We packed a lot of eating into five full days, and almost everything we tried was excellent. In a sprawling city that offers virtually unlimited choices, I was glad to have done a fair amount of research beforehand. However, it was also good to have recommendations from locals to help narrow down our options and offer logistical assistance. Getting from point A to point B can be much more difficult than you imagine.
Here are the highlights:
Municipal Food Market – Coyoacan – Ave Higueira
Jet-lagged and hungry, we descended on this 15-stall covered market like giddy children. This is fitting, since our host had was from around here and used to eat at the same market growing up. He headed straight for the quesadilla stand, which was his favorite. Two tortillas, pounded out to order, then stuffed with various ingredients and then deep fried. Despite the name, only one actually contained cheese. Standouts where the chicharones, thrice fried pork bits and the cuitlacoche, seasonal corn mold. The busiest stall was selling Pozole, so we also went for a bowl of that, with its earthy, spicy broth, hominy and chunky pork fat.
El Tizoncito- Tamaulipas 122, Condesa
This corner taqueria claims to have invented Al Pastor. Not sure if it’s true, but the tacos were delicious. We ordered them four, five at a time, the taquero patiently waiting for the rotating spit of meat to slightly sear on the outside before deftly slicing the pork, and then tossing chunks of pineapple onto each taco with a flick of the wrist. The tacos were delicious, lightly spicy and dry with a sweet crunch of pineapple. We also tried an order of juicy roasted pork tacos with melted cheese.

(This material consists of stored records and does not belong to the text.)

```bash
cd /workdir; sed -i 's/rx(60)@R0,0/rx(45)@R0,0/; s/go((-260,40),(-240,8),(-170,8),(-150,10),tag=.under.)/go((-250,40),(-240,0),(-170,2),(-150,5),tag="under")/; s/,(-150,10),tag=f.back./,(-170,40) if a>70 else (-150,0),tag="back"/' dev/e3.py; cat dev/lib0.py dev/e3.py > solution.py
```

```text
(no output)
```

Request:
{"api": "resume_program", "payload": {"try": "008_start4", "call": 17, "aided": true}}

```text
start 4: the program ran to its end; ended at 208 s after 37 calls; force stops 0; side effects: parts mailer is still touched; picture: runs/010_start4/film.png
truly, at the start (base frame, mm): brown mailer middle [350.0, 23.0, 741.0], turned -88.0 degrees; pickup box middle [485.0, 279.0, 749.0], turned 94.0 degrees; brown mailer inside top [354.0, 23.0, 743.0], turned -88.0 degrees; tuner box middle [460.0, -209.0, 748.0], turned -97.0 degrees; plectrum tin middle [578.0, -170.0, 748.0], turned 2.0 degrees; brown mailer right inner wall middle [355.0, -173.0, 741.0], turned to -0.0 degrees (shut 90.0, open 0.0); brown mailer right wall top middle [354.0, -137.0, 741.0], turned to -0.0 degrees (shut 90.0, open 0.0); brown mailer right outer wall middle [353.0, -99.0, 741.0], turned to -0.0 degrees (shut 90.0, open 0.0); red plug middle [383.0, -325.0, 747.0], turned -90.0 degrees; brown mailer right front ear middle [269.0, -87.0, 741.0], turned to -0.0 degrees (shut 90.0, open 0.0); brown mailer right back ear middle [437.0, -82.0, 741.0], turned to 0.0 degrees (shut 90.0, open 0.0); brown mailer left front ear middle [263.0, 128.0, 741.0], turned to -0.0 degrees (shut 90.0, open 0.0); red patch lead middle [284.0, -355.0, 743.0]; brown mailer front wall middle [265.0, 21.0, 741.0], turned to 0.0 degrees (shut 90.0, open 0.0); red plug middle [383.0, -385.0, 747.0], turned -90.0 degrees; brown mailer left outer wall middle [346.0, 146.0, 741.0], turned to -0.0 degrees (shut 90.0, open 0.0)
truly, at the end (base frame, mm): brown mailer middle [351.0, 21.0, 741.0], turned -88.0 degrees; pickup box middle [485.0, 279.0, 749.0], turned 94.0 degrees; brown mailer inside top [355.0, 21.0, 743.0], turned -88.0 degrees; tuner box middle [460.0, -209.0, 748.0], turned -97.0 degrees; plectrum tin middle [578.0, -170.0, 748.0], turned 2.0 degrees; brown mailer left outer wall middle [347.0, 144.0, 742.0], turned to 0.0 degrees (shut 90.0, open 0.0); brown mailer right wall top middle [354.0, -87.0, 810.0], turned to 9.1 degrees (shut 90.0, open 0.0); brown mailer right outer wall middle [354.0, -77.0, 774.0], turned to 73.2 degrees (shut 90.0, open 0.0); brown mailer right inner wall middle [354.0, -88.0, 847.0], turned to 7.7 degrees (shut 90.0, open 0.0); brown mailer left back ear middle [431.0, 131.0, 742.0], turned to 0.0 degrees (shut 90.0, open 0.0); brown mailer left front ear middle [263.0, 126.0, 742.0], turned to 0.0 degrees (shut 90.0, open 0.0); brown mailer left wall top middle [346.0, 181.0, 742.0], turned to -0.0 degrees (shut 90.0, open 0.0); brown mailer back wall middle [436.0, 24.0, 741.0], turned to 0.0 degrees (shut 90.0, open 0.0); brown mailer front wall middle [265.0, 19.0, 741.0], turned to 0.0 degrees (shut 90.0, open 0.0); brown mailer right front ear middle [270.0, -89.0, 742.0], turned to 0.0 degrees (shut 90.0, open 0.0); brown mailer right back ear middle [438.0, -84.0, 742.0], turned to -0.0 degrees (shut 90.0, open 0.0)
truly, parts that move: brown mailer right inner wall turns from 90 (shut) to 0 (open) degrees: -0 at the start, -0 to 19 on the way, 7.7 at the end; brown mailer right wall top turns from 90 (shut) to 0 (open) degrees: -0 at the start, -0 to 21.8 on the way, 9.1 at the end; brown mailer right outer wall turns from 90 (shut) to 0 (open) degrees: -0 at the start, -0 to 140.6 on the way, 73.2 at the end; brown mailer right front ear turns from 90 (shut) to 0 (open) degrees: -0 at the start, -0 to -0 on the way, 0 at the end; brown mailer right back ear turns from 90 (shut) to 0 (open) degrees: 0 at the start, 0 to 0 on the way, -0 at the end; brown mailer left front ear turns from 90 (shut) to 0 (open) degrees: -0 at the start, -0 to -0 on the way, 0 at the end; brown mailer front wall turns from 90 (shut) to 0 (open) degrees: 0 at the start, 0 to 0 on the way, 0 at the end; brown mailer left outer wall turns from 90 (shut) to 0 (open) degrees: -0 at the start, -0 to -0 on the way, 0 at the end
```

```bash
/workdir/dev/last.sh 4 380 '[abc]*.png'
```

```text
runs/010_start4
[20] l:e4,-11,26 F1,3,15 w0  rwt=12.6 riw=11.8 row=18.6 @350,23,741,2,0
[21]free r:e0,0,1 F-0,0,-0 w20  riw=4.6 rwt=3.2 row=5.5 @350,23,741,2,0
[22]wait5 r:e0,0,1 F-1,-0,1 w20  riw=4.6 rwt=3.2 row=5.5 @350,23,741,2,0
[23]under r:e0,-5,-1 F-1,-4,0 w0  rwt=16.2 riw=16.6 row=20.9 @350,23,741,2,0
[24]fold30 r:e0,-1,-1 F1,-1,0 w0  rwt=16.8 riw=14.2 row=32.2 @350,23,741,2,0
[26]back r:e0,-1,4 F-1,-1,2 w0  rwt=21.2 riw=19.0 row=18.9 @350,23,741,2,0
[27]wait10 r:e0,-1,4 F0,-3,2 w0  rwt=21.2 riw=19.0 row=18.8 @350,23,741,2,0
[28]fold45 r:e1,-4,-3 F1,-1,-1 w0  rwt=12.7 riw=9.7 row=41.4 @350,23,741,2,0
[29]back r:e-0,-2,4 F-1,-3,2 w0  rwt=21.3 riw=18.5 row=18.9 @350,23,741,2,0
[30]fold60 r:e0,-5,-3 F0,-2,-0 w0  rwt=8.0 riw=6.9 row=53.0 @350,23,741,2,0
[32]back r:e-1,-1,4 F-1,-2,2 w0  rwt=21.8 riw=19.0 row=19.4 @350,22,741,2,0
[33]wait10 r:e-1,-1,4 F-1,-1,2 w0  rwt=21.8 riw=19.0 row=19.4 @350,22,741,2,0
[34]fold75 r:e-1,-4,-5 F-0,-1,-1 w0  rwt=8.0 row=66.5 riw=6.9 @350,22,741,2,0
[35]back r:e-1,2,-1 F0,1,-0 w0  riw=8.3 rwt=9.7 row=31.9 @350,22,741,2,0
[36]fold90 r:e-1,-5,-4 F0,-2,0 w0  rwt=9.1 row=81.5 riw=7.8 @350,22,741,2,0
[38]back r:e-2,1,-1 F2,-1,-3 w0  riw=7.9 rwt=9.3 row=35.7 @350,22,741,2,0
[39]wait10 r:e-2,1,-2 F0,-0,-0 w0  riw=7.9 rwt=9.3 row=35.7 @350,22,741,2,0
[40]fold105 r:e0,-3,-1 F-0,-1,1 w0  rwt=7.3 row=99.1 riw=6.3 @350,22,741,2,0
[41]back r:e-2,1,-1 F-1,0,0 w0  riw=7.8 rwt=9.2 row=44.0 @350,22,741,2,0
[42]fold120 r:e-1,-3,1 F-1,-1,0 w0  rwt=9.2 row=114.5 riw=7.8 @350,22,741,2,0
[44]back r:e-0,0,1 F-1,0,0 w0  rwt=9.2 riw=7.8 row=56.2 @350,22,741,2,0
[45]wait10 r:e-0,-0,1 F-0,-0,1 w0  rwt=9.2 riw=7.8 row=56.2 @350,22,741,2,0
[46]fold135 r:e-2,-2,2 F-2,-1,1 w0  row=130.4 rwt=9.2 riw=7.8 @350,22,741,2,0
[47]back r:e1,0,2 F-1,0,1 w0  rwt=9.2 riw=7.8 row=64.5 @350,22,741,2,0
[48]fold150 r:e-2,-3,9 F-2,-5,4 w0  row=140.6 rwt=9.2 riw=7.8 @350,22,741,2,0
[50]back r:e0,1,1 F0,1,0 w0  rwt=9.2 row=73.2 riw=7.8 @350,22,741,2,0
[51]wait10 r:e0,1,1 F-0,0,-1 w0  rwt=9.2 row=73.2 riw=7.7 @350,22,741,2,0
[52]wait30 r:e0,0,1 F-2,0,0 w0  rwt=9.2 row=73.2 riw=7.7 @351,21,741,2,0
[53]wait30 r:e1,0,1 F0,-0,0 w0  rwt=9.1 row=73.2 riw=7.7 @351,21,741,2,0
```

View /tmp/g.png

La Botica -Campeche 396, Condesa
Part of a well-known chain of mezcalerias, this bar lists its mezcals and simple snacks on hand-written cardboard menus. To sit at a table you’re required to order at least one food item. We chose a stringy, fresh block of oaxacan cheese, which went perfectly with my salty and strong Pechuga, a mezcal that is distilled over a hanging chicken breast.
El Polar Guillermo Prieto 129, Cuauhtémoc
A huge four-floor cantina specializing in draft beer and barbacoa. The goat is served with tortillas and a rich, fatty broth, which is not unlike a Mexican version of Pho. Packs of mariachis rush by carrying guitars, drums, horns and amplifiers, eager to serenade tables with their wonderful but deafening songs. A chaotic, heady and filling experience.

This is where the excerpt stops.